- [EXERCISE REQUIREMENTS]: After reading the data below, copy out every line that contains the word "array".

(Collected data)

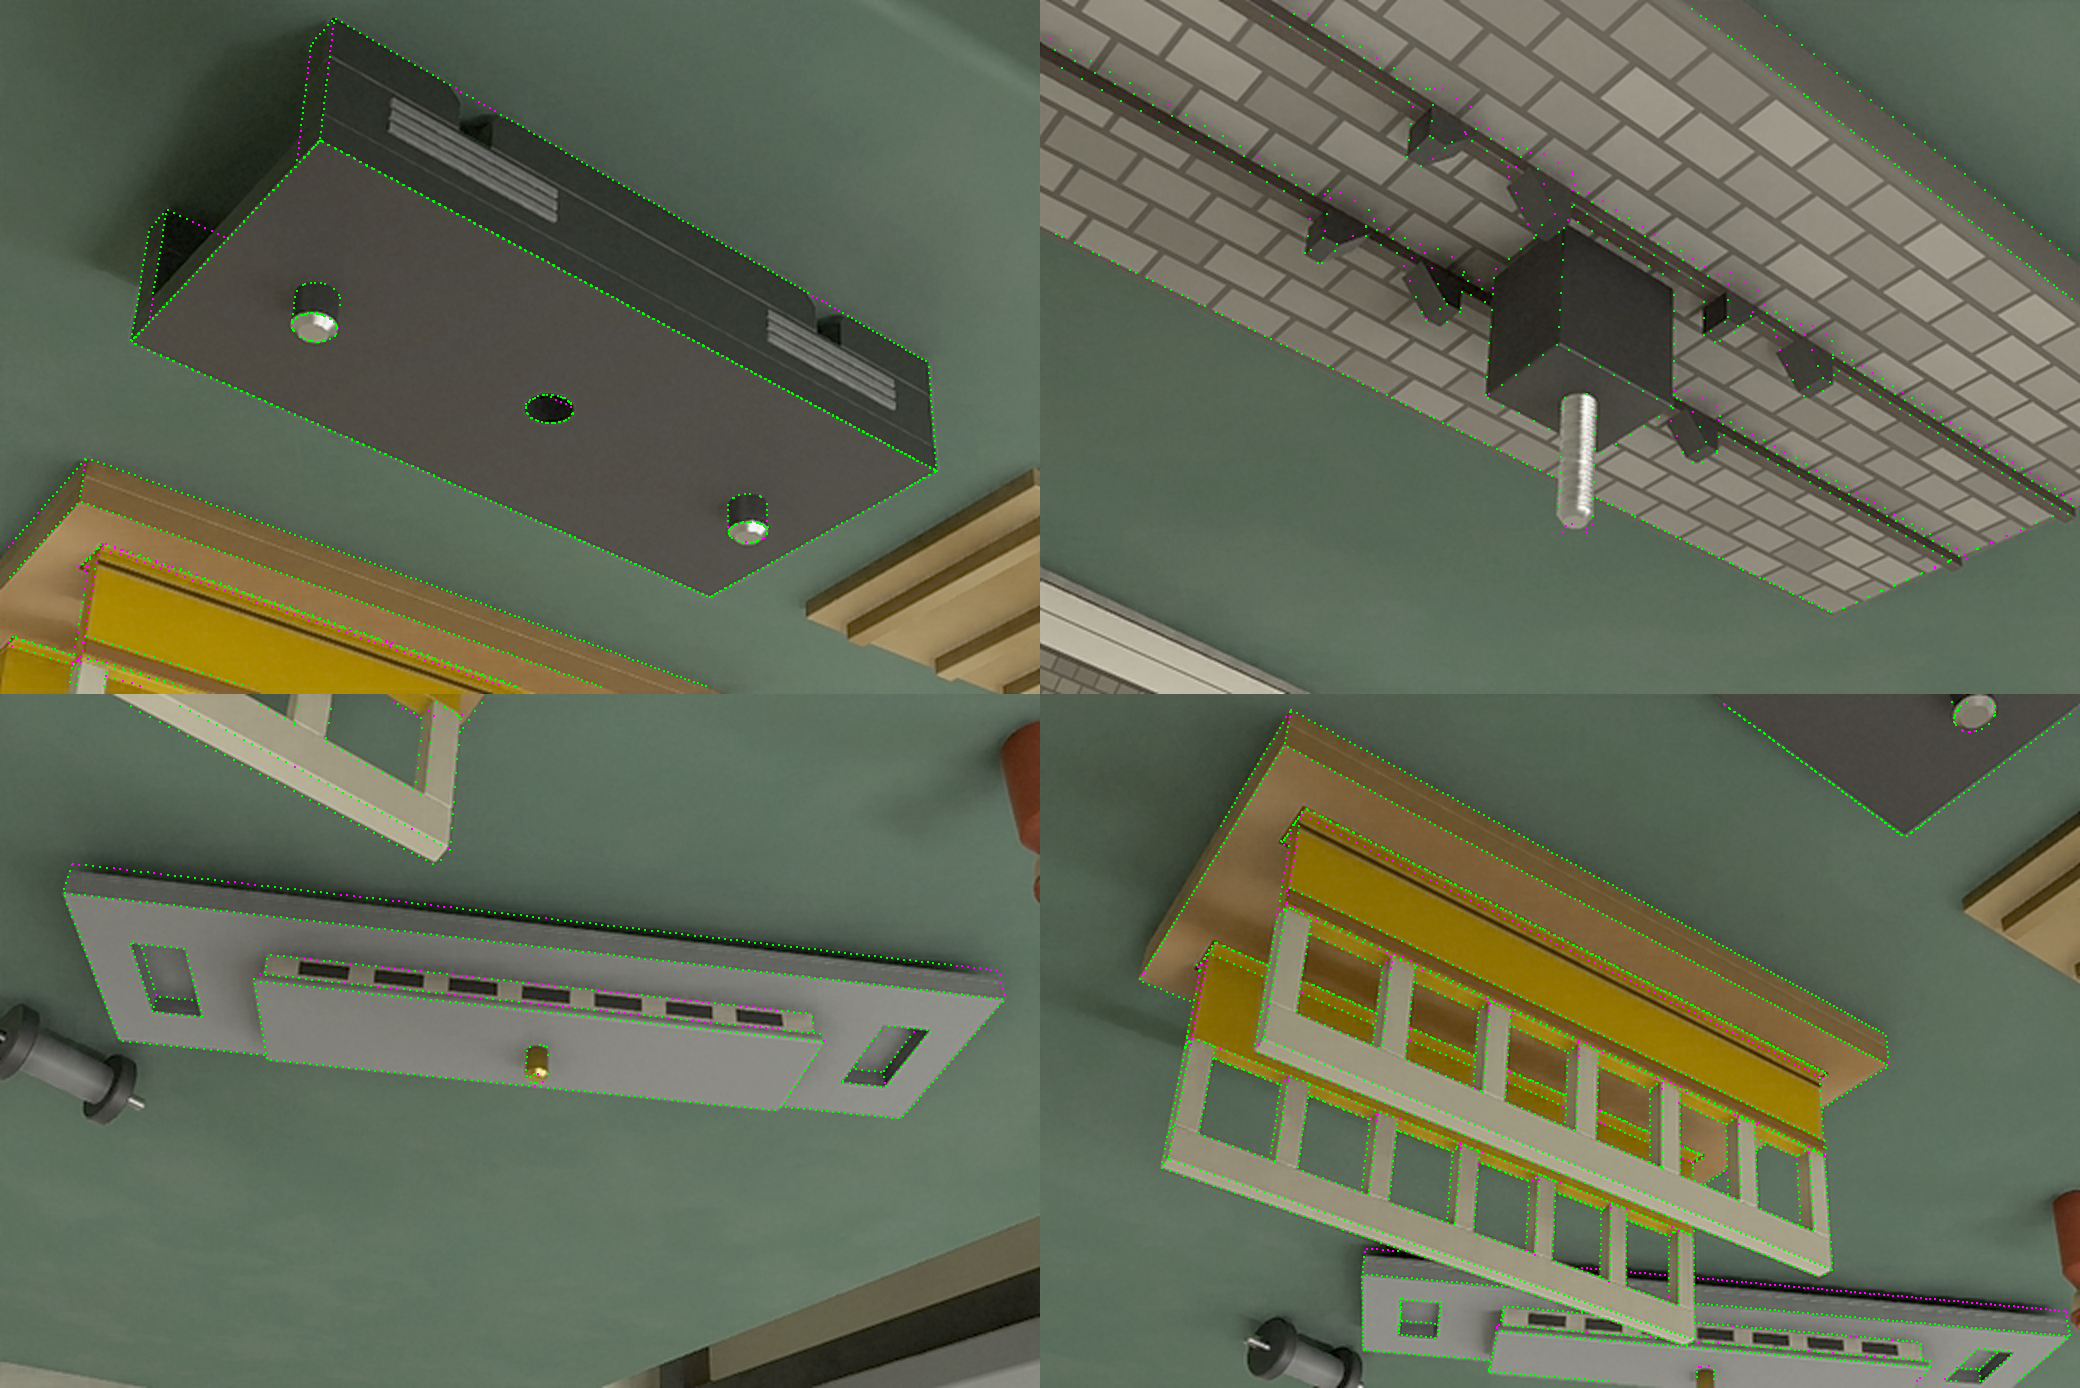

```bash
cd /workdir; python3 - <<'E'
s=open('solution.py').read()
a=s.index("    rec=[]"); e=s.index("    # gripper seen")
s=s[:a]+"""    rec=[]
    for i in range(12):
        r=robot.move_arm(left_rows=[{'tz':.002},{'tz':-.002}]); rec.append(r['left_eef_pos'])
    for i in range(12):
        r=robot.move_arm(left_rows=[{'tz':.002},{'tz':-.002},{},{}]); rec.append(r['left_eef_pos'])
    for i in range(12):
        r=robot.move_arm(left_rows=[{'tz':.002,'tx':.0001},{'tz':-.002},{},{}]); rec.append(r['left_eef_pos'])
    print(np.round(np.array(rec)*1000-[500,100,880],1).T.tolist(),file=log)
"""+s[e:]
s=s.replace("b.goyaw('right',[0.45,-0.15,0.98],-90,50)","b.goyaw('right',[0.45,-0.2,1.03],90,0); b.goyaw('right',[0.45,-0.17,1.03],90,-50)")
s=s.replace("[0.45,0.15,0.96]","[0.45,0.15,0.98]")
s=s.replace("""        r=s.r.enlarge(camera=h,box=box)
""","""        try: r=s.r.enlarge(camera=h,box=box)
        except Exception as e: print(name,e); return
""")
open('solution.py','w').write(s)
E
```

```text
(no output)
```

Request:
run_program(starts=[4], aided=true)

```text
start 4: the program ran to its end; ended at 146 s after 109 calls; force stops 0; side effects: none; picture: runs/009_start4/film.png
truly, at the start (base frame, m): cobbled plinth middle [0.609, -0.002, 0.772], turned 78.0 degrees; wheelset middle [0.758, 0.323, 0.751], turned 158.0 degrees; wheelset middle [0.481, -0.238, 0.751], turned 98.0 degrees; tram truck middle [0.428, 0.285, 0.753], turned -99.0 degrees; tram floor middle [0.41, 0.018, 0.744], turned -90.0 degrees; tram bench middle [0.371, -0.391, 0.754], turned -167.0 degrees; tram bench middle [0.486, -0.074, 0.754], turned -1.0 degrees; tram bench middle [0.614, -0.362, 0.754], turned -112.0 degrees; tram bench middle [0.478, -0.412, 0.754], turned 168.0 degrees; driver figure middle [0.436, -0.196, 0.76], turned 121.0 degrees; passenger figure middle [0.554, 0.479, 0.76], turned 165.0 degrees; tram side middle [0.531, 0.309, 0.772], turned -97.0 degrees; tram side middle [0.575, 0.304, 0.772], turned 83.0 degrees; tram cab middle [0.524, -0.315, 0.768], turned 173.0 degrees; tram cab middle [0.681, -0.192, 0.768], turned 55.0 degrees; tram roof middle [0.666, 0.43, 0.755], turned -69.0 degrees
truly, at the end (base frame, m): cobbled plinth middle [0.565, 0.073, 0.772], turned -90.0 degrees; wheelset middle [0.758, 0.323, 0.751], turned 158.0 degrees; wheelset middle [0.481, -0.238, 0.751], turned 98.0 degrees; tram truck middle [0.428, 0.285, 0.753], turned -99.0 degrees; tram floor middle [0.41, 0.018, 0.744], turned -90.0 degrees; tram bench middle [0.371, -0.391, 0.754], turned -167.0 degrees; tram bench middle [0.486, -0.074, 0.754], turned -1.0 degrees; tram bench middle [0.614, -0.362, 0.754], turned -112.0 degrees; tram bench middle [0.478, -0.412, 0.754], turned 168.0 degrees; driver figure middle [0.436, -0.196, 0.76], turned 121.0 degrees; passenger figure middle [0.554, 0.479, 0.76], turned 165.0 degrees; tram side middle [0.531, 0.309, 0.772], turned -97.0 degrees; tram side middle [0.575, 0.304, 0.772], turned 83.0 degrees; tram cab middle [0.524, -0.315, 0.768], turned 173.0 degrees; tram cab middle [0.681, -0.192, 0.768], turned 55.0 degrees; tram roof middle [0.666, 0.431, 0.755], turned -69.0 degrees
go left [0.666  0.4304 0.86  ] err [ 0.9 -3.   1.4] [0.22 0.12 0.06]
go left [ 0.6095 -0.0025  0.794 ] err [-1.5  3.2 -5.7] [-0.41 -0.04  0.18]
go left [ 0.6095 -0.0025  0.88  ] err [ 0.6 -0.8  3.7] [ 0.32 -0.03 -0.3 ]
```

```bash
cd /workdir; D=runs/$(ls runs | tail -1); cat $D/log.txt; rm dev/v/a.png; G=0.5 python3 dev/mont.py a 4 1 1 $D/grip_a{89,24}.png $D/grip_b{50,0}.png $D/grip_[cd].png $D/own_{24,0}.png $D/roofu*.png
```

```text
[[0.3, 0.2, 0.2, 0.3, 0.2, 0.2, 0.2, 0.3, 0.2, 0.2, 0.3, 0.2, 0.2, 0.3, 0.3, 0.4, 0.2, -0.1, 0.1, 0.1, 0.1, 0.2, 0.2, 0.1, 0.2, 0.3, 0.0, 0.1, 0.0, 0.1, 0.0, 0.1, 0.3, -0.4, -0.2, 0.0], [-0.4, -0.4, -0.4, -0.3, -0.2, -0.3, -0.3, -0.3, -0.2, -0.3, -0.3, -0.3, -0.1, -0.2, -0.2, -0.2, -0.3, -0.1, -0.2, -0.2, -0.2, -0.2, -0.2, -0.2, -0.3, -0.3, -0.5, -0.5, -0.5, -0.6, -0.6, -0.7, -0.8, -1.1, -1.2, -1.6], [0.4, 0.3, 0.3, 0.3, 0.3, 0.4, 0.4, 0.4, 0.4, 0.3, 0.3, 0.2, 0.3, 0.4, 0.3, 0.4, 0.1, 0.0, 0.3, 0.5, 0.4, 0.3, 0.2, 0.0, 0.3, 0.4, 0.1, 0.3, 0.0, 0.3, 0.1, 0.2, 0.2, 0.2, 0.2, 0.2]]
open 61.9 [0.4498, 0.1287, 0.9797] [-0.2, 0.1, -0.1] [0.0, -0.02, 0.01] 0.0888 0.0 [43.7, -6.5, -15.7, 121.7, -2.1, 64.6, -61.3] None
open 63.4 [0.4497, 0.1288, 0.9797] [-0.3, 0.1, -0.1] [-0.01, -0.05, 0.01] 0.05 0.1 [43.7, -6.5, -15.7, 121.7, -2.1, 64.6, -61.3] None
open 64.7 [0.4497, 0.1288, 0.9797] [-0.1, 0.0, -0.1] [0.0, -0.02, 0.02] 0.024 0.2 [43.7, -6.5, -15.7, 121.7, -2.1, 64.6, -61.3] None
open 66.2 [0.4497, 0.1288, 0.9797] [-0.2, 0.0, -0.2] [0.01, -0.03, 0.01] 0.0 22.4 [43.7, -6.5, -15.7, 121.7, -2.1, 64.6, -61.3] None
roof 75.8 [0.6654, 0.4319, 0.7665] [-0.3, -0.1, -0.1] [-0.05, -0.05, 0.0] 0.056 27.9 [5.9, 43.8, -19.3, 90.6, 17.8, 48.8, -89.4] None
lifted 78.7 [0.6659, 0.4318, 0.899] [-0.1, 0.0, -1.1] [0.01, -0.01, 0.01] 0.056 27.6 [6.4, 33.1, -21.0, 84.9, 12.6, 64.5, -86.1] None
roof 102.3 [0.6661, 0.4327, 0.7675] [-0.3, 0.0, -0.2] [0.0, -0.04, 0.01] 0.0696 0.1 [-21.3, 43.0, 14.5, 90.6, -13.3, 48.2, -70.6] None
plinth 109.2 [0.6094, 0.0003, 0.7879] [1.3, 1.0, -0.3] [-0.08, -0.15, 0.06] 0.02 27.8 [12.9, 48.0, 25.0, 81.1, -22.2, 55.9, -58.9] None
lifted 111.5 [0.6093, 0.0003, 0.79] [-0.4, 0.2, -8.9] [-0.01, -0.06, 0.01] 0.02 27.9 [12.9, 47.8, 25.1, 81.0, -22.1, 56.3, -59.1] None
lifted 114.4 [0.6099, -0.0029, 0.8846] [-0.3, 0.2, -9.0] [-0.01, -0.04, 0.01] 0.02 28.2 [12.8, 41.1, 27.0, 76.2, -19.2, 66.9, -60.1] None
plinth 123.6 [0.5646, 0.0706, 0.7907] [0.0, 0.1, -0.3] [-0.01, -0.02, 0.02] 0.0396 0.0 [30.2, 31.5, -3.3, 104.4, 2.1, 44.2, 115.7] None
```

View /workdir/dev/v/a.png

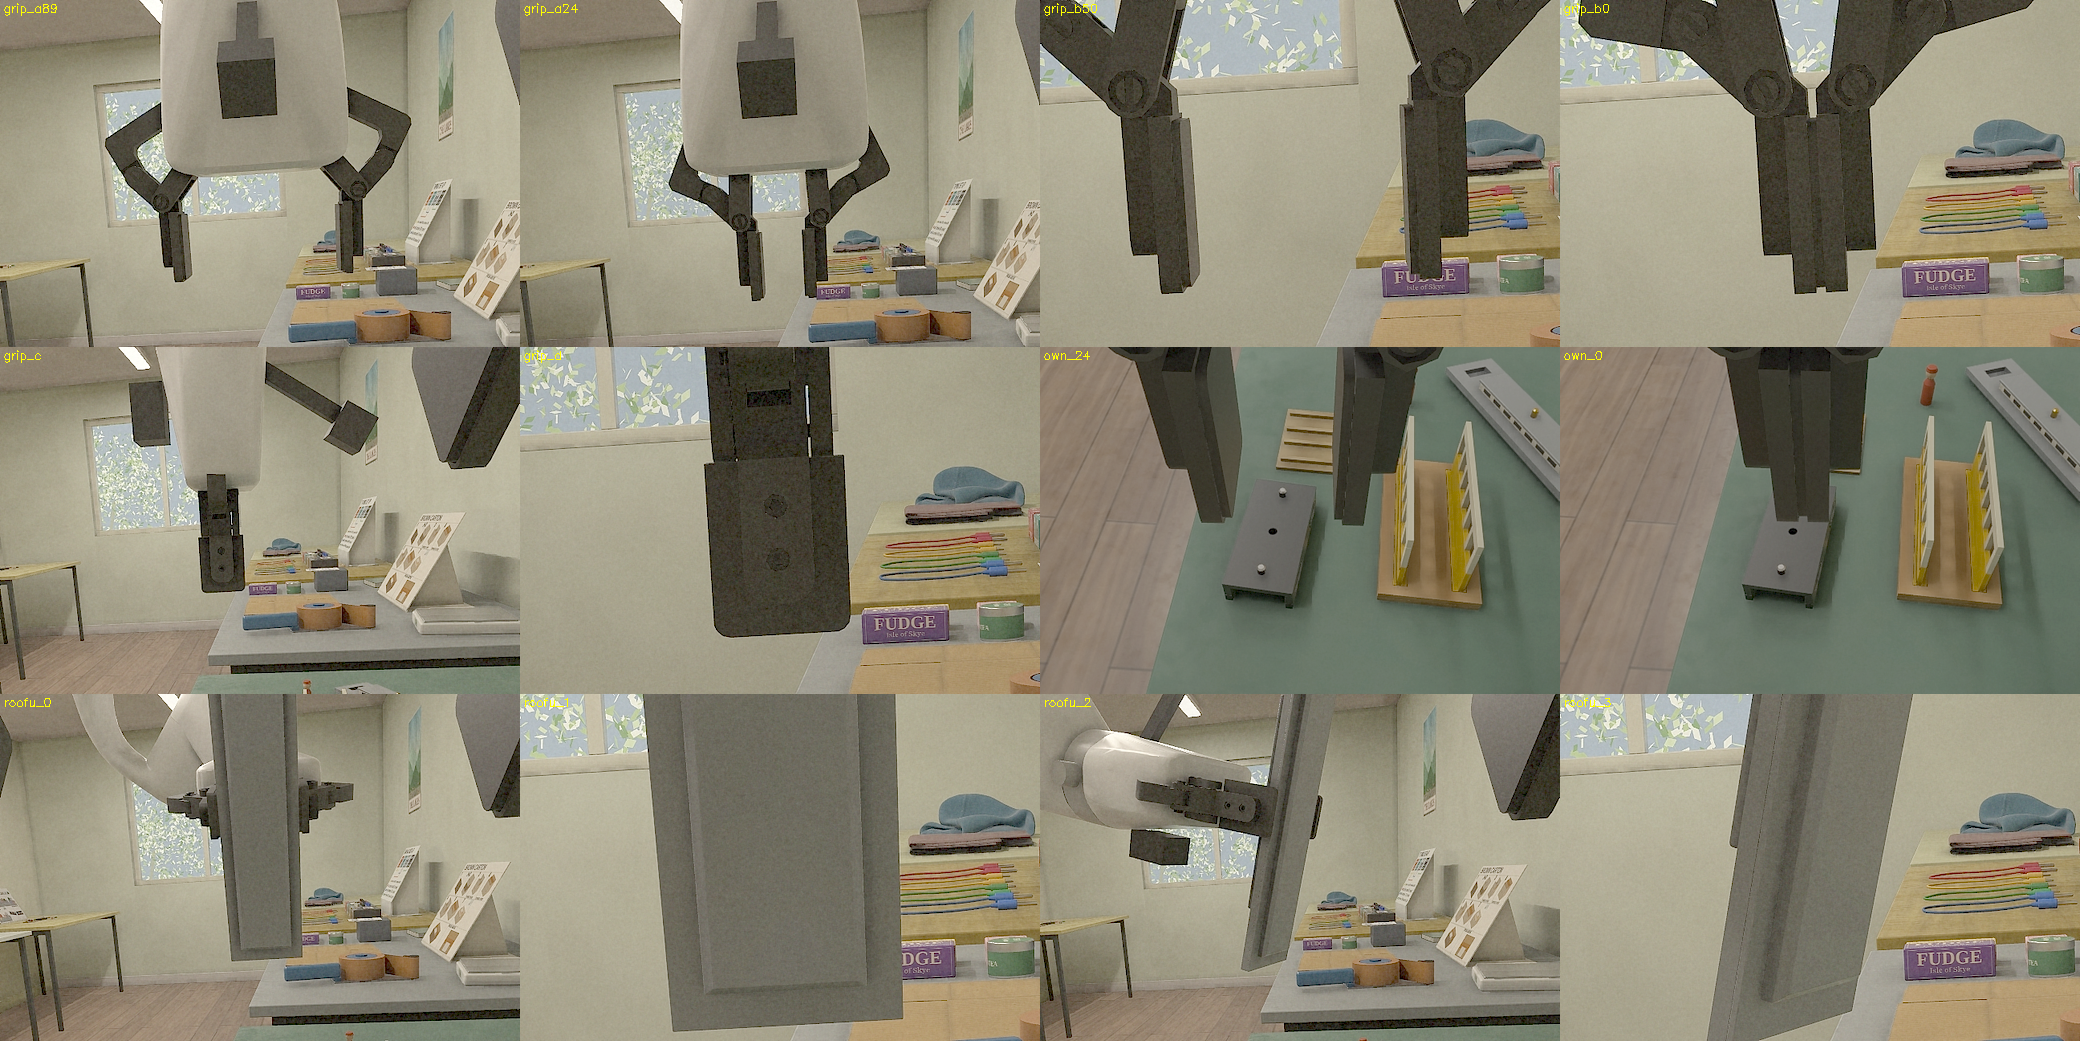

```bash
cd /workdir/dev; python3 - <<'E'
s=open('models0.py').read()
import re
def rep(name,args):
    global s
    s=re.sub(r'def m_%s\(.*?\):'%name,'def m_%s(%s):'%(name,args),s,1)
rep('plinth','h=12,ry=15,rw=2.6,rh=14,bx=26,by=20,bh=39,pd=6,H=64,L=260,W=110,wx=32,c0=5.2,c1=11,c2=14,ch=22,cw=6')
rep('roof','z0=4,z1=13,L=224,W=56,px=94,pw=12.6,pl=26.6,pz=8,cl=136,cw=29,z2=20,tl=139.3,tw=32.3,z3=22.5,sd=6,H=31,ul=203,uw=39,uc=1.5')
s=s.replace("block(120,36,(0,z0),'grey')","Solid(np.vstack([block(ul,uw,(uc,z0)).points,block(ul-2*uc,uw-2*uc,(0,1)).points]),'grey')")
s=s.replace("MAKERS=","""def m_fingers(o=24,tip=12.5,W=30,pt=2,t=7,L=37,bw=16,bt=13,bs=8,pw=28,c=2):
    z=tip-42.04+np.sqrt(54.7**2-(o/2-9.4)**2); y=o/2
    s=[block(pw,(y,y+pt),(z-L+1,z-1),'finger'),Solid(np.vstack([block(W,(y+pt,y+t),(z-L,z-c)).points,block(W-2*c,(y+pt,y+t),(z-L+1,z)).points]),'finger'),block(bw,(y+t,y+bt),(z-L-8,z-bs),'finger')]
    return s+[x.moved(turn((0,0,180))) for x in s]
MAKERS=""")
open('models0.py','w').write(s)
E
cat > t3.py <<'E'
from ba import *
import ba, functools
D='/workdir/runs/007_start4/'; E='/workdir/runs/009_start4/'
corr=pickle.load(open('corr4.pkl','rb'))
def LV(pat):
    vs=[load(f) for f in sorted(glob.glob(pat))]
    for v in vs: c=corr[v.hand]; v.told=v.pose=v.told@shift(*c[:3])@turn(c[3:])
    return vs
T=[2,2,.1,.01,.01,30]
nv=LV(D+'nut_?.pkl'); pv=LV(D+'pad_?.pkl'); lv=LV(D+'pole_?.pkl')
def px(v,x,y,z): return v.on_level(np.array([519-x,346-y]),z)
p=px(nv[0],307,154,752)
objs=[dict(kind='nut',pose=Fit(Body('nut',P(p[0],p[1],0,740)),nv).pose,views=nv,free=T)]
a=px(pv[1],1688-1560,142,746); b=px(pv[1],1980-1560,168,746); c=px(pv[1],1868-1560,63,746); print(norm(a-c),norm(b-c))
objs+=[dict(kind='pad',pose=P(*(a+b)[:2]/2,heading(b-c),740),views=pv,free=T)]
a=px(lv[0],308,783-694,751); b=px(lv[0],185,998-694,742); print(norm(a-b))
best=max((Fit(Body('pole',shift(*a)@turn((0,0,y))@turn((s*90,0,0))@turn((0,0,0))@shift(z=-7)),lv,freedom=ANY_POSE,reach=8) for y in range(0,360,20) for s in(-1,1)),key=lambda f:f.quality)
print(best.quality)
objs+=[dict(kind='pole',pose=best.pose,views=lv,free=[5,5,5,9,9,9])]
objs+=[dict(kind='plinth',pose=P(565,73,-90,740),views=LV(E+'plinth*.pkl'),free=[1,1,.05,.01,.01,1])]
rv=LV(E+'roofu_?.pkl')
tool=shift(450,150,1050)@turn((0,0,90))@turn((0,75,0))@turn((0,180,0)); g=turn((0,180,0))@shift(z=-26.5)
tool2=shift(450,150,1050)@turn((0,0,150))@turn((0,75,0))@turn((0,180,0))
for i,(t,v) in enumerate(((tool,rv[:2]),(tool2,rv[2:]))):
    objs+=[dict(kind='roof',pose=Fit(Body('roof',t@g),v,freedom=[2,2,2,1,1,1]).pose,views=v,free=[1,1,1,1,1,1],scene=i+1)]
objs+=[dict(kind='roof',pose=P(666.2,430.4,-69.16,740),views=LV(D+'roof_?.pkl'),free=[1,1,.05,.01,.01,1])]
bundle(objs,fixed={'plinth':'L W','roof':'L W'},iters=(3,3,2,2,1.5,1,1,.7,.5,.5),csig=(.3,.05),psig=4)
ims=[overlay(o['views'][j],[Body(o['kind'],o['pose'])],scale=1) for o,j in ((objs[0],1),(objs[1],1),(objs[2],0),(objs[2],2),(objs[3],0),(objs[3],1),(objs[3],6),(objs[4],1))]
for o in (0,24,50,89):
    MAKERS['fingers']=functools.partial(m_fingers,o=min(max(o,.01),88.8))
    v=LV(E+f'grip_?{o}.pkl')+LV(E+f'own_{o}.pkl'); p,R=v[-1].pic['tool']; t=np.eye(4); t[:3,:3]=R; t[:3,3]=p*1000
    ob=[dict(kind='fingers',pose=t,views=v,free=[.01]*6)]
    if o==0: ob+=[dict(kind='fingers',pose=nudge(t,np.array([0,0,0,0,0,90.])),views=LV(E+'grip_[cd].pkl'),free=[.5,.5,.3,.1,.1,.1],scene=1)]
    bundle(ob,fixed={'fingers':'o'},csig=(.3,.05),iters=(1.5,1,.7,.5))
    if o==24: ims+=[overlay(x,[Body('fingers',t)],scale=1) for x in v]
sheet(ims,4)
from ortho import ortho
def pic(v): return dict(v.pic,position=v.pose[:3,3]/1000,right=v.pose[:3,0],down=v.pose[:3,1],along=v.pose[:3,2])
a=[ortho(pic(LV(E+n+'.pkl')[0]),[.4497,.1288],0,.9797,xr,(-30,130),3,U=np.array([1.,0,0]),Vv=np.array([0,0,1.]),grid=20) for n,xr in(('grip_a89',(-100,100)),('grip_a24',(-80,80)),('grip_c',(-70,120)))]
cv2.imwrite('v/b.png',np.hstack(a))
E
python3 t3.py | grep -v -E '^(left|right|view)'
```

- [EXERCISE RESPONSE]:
    print(np.round(np.array(rec)*1000-[500,100,880],1).T.tolist(),file=log)
def px(v,x,y,z): return v.on_level(np.array([519-x,346-y]),z)
    if o==0: ob+=[dict(kind='fingers',pose=nudge(t,np.array([0,0,0,0,0,90.])),views=LV(E+'grip_[cd].pkl'),free=[.5,.5,.3,.1,.1,.1],scene=1)]
a=[ortho(pic(LV(E+n+'.pkl')[0]),[.4497,.1288],0,.9797,xr,(-30,130),3,U=np.array([1.,0,0]),Vv=np.array([0,0,1.]),grid=20) for n,xr in(('grip_a89',(-100,100)),('grip_a24',(-80,80)),('grip_c',(-70,120)))]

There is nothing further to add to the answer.